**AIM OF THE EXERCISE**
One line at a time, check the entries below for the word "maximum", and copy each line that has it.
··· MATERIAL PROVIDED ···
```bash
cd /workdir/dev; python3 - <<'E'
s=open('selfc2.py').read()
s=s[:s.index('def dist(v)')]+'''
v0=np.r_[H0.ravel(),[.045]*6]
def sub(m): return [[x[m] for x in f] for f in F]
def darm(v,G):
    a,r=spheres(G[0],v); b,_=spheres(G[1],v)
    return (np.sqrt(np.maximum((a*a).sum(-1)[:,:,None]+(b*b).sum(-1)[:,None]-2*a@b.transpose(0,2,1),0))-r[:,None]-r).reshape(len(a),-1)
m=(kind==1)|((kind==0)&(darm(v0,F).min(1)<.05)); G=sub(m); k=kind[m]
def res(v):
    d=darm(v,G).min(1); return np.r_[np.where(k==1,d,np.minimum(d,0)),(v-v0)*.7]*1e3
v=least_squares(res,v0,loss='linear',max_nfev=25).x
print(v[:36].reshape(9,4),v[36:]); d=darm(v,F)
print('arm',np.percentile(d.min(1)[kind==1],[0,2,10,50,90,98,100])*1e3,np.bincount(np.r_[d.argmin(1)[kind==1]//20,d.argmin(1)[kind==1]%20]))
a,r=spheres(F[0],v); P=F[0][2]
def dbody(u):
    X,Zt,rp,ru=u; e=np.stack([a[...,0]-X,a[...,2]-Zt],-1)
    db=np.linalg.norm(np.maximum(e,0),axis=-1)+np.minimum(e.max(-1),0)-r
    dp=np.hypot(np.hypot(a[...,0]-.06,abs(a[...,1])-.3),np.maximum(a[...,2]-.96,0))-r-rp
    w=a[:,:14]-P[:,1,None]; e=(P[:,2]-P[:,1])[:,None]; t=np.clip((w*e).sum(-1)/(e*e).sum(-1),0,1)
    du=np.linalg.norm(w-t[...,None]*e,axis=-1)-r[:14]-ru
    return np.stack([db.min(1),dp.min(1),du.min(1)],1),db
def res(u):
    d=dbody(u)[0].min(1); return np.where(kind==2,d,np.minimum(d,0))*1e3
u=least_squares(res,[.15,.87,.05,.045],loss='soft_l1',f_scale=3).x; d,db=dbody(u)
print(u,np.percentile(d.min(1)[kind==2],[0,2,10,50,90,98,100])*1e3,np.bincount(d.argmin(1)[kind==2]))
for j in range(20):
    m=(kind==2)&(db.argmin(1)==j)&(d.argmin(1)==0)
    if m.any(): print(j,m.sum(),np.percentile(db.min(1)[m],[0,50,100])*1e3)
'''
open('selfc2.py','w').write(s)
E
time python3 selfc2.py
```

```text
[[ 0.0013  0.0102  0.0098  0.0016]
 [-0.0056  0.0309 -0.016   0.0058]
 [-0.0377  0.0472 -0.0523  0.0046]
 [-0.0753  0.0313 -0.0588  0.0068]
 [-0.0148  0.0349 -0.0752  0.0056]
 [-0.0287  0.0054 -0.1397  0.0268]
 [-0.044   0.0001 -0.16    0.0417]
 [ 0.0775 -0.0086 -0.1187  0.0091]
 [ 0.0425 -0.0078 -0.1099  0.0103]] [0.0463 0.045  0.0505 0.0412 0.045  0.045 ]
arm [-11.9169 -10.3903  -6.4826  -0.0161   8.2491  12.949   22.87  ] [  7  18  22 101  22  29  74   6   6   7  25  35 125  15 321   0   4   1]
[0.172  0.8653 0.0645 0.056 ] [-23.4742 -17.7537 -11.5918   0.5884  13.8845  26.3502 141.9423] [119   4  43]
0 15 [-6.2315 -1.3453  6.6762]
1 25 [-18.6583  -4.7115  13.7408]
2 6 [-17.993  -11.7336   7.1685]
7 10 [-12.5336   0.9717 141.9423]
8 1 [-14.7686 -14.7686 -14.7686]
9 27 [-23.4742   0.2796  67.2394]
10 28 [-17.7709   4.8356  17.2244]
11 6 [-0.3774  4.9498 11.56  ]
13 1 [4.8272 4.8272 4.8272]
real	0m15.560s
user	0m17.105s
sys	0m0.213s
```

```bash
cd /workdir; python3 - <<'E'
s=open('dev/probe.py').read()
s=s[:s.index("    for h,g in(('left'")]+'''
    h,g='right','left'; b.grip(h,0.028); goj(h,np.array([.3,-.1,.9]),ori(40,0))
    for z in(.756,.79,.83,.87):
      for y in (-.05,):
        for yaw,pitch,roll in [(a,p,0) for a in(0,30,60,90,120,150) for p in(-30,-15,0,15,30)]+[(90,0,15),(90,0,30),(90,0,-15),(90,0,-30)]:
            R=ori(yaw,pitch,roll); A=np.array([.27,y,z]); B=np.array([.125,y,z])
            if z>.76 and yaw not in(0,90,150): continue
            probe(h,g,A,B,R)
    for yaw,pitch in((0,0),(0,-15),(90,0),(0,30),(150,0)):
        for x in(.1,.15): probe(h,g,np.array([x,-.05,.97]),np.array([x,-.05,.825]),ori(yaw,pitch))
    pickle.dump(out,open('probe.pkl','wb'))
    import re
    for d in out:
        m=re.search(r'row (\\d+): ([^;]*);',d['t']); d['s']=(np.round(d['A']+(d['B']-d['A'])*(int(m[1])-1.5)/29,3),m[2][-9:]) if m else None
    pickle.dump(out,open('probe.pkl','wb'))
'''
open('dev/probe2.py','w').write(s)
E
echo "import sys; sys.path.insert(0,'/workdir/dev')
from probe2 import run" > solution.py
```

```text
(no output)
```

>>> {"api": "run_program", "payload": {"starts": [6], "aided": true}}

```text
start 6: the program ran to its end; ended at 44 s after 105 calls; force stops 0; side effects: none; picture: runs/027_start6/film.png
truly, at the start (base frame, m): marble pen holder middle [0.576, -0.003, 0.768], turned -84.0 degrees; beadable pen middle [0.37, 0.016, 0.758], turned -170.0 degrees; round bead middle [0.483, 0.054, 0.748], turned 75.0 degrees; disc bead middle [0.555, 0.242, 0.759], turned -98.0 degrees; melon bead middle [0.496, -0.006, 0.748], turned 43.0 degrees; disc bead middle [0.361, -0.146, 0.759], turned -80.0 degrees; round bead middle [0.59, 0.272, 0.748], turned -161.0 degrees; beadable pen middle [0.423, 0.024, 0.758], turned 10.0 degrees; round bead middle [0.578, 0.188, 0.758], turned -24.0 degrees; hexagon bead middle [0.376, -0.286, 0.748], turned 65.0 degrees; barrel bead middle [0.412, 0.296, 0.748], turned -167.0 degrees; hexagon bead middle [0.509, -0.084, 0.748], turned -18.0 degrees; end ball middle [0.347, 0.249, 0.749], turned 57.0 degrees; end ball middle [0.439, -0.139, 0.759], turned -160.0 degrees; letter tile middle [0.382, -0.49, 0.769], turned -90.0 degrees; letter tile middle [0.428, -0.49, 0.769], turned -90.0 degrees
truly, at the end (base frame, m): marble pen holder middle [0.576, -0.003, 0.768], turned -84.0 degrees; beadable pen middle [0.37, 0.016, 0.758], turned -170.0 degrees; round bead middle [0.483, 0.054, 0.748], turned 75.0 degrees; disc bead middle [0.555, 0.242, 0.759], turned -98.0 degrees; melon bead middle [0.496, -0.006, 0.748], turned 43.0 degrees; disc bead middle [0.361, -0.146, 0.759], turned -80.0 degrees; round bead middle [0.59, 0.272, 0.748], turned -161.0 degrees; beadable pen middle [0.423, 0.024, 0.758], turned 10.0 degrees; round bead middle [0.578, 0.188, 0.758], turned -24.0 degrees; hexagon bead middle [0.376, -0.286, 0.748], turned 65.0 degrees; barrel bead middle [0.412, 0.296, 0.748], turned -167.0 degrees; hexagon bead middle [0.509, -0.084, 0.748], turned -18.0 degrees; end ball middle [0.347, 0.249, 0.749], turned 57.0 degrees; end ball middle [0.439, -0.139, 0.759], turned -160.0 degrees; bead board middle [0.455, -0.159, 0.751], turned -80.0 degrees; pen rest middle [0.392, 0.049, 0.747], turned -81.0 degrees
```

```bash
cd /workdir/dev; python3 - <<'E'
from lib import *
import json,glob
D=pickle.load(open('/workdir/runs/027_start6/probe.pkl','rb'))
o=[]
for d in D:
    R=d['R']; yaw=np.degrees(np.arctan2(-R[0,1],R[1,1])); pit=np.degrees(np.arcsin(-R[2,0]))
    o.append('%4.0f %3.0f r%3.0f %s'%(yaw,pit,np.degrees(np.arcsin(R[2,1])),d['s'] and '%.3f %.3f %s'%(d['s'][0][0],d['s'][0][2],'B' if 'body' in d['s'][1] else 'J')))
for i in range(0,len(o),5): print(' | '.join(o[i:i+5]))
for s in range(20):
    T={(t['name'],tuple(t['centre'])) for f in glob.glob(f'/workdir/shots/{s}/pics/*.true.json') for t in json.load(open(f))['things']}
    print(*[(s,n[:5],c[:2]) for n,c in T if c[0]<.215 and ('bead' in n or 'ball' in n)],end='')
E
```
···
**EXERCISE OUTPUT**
    return (np.sqrt(np.maximum((a*a).sum(-1)[:,:,None]+(b*b).sum(-1)[:,None]-2*a@b.transpose(0,2,1),0))-r[:,None]-r).reshape(len(a),-1)
    db=np.linalg.norm(np.maximum(e,0),axis=-1)+np.minimum(e.max(-1),0)-r
    dp=np.hypot(np.hypot(a[...,0]-.06,abs(a[...,1])-.3),np.maximum(a[...,2]-.96,0))-r-rp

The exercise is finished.